Artwork 4: Pillow Talk

by | Dec 8, 2018 | Uncategorized

The Game

So the game I made with a Pillow Simulator on Twine. In the game, the player has died and they answer a few questions. The questions don’t do much except give me insight about how what would the player miss besides material objects without outright stating what or who they would miss. I added this because this a reincarnation game and these games are not

And then they become a pillow and live out their lives as a pillow. A pillow has no agency or can do anything so the game is rather linear and the player’s input doesn’t really change anything. The player as a pillow never have any actions and rather observe events around them and to them. However games are known to have choice and so I put in a wish mechanic to give players a sort of ‘choice’. The wish mechanic doesn’t do anything except allow the player to choose an ‘option’ and develop their opinions on the events happening around them or to them since there’s no reason for the player to care because… they are a pillow. Change can’t happen with out external forces.

The inspiration for this is from Yoko Ono’s Grapefruit and from her series of talks such as “Stone Talk”, “Star Talk”, and “Line Talk”. She writes about what the objects are in simple statements and the reader is only being told what the object is without a sense that they can object. It’s from a 3rd person perspective and I wanted to change it into 1st person because inanimate objects have such mundane life and exploring it interested me.

An example of this in my game is the statement, “A pillow can’t breathe”. But inside the pillow is a human soul and there’s a part where they try to breathe. It doesn’t work, but they compromise with feeling the air in-between their fibers.

The original idea for the game was to have a questionnaire and then the player will become one of three inanimate objects and a small vignette will play. However as I was writing the pillow route, I got more invested into it and realized a week later that doing three in the same scale in the time frame wasn’t possible. So I devoted my time to the pillow route and got rid of the other options and questionnaire.

Documentation

The first person who playtested was rather taken back by how much was written and how realistic it was. They were expecting more of a humorous tone since the concept of the game is the player died and has turned into a pillow. Part of them thinking that, besides the ridiculous concept, is because I called the game a Pillow Simulator so one of my notes became to rename the project.

There were a fair amount of confusion with the things I was describing such as the plastic carry-on a pillow comes with or the florescent lighting through the bag. A lot of the players were confused with the ball of light in the beginning and so I had to put in the beginning that the player has died. I didn’t want to remove those parts because that is part of being a pillow, waiting to be bought so I added more reveal and realization when the player realizes they’re a pillow after they’ve been bought and taken out of their plastic prison.

I considered adding the sardonic tone and questionnaire from my 2nd Artwork.

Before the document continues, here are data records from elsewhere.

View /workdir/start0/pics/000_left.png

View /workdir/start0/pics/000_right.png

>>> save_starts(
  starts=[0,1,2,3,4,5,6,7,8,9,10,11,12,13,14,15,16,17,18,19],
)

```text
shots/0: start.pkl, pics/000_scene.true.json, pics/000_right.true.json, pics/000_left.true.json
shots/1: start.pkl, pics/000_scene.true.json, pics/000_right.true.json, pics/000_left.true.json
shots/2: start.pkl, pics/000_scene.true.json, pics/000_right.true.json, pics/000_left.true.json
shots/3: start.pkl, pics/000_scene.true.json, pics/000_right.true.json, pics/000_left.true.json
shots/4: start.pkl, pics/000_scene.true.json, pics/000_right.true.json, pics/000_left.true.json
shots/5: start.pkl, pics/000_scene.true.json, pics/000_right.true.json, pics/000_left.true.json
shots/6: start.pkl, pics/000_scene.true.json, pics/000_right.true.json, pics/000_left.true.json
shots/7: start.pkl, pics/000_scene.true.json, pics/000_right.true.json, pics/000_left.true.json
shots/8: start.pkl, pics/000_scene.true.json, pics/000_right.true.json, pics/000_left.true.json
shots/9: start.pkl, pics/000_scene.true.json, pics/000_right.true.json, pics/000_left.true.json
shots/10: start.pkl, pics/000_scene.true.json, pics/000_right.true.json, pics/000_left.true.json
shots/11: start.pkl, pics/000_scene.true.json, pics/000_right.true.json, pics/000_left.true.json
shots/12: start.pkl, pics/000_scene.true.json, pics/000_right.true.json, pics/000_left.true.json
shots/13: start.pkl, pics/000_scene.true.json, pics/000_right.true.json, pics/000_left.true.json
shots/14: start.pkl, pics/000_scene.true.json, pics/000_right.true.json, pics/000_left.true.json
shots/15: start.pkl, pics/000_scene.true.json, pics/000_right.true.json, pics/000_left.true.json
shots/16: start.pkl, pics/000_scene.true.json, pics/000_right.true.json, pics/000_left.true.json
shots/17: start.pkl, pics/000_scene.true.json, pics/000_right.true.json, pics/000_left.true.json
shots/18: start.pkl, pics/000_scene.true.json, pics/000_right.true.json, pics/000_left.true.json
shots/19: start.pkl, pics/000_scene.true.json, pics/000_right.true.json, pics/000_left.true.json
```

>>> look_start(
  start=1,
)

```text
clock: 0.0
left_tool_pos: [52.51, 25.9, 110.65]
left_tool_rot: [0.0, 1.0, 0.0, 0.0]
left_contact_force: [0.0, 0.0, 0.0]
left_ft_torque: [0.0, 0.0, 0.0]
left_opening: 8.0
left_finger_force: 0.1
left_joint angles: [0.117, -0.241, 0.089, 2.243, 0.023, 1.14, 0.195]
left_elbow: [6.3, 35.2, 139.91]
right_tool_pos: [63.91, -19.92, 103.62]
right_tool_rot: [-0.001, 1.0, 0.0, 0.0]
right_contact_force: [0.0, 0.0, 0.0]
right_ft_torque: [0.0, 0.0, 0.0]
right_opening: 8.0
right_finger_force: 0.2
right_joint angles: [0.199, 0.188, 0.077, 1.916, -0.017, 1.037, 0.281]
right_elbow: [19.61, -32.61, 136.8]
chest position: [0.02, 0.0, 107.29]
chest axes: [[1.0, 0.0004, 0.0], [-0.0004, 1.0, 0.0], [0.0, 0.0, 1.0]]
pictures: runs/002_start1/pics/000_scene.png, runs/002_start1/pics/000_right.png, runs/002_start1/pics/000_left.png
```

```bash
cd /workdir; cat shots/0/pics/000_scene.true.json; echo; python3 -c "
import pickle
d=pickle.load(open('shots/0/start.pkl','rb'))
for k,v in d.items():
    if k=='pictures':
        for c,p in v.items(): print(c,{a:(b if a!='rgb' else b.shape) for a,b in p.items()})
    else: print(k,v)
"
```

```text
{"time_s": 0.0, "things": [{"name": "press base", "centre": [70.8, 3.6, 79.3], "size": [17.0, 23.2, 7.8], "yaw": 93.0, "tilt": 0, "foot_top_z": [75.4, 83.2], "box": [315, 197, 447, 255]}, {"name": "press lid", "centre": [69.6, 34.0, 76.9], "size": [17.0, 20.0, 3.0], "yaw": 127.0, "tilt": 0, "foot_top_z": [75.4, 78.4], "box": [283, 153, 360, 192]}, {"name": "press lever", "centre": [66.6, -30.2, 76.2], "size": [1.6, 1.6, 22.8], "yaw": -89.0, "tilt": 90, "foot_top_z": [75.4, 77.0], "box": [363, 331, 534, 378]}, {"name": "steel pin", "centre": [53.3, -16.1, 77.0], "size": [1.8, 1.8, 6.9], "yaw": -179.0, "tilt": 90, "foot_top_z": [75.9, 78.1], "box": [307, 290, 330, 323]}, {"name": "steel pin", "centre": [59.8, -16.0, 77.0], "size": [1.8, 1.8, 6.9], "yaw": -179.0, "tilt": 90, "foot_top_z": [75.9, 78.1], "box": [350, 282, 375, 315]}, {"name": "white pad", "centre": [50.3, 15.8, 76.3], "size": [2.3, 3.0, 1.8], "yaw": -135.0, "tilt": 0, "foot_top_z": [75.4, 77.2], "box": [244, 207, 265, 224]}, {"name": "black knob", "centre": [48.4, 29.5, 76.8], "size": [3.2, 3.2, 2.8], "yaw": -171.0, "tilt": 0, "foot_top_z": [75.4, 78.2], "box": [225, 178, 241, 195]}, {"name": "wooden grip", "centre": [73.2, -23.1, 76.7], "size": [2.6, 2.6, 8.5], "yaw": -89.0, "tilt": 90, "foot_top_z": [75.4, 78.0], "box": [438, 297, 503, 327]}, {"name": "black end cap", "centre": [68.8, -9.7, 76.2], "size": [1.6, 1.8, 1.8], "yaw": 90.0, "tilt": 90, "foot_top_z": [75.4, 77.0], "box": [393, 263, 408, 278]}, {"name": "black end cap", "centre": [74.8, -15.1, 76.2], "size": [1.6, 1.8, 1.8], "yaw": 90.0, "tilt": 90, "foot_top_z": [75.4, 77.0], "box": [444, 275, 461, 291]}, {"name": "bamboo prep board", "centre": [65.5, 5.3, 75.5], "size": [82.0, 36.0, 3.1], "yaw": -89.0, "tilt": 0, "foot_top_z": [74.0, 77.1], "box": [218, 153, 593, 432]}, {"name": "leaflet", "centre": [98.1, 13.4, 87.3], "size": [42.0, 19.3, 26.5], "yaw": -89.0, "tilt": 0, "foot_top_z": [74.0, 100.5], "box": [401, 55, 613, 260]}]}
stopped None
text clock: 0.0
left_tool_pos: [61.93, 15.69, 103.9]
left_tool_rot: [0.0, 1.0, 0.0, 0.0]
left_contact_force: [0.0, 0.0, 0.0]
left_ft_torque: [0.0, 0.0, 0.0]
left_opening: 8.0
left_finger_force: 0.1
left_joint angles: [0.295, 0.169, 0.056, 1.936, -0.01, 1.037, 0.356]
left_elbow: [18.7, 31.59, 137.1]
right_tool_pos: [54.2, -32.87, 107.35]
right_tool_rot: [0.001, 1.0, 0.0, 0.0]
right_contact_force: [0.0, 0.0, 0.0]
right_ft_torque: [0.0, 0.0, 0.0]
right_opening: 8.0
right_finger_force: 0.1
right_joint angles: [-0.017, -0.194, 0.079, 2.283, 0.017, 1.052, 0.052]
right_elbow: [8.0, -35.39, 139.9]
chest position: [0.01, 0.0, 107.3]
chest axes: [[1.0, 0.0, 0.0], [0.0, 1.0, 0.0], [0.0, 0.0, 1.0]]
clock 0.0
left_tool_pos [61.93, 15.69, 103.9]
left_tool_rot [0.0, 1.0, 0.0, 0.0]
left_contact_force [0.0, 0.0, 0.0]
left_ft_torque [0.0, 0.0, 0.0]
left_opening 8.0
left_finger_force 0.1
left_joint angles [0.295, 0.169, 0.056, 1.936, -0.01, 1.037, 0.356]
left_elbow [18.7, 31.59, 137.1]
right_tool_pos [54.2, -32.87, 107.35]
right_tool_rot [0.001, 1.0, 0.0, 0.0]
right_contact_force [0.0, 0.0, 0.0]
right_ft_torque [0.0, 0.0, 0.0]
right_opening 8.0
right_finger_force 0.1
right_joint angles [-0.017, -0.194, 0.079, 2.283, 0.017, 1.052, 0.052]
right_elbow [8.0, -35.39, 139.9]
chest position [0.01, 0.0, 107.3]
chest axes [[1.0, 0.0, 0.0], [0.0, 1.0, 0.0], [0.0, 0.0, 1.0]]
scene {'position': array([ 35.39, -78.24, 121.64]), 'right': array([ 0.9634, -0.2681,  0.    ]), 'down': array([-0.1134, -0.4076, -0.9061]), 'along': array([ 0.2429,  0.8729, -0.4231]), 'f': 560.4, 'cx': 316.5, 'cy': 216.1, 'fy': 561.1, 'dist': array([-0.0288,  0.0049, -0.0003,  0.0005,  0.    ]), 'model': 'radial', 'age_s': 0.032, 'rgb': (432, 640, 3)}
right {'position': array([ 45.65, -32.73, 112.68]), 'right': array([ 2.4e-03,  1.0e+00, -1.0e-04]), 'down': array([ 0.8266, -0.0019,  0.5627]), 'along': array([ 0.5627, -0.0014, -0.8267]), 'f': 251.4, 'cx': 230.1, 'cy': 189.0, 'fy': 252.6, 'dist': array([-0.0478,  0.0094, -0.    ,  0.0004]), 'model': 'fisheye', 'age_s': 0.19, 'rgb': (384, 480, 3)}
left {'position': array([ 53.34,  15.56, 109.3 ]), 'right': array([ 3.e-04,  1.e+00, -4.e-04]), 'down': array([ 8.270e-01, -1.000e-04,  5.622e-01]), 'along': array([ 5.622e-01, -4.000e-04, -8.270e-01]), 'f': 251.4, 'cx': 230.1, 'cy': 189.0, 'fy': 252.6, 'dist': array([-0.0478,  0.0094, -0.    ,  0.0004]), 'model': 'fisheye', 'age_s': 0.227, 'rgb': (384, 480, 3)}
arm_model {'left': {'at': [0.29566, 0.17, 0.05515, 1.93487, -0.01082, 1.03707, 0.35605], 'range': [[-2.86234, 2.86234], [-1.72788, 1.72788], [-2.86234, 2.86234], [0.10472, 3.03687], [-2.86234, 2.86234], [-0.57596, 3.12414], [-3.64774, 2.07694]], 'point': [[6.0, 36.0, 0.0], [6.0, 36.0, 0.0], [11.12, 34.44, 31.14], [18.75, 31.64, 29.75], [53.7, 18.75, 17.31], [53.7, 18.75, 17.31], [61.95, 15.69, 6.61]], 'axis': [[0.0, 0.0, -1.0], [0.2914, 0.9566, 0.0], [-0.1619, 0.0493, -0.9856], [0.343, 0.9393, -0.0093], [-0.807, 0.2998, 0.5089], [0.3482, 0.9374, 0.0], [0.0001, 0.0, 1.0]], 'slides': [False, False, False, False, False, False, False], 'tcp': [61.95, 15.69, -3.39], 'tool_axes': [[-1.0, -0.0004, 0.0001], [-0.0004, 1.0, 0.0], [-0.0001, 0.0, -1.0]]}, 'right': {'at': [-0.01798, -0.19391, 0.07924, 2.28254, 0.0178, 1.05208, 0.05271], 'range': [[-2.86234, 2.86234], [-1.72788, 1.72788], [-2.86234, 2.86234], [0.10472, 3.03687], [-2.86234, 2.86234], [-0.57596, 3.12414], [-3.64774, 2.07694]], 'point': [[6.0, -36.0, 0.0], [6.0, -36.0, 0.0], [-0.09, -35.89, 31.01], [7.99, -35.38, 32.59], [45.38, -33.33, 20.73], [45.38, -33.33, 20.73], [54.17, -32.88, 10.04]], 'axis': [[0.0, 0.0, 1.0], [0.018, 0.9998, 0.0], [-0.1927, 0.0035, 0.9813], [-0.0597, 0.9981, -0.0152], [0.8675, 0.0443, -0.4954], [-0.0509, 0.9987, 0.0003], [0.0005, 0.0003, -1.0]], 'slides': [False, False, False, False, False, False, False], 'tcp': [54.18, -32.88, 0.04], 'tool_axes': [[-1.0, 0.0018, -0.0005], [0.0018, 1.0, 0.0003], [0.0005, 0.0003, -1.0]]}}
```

However one of my players pointed out that the tone of game isn’t sardonic and that adding the questionnaire might make others players think it’ll be funny instead of being contemplative and semi-realistic.

Another big change I made was splitting the descriptions and events more. Because a lot of the time it would be a giant block of text and one of the player would lose their place and zone out while reading the game.

Other changes were the tense changing a lot even in the same page along with a lot of typos.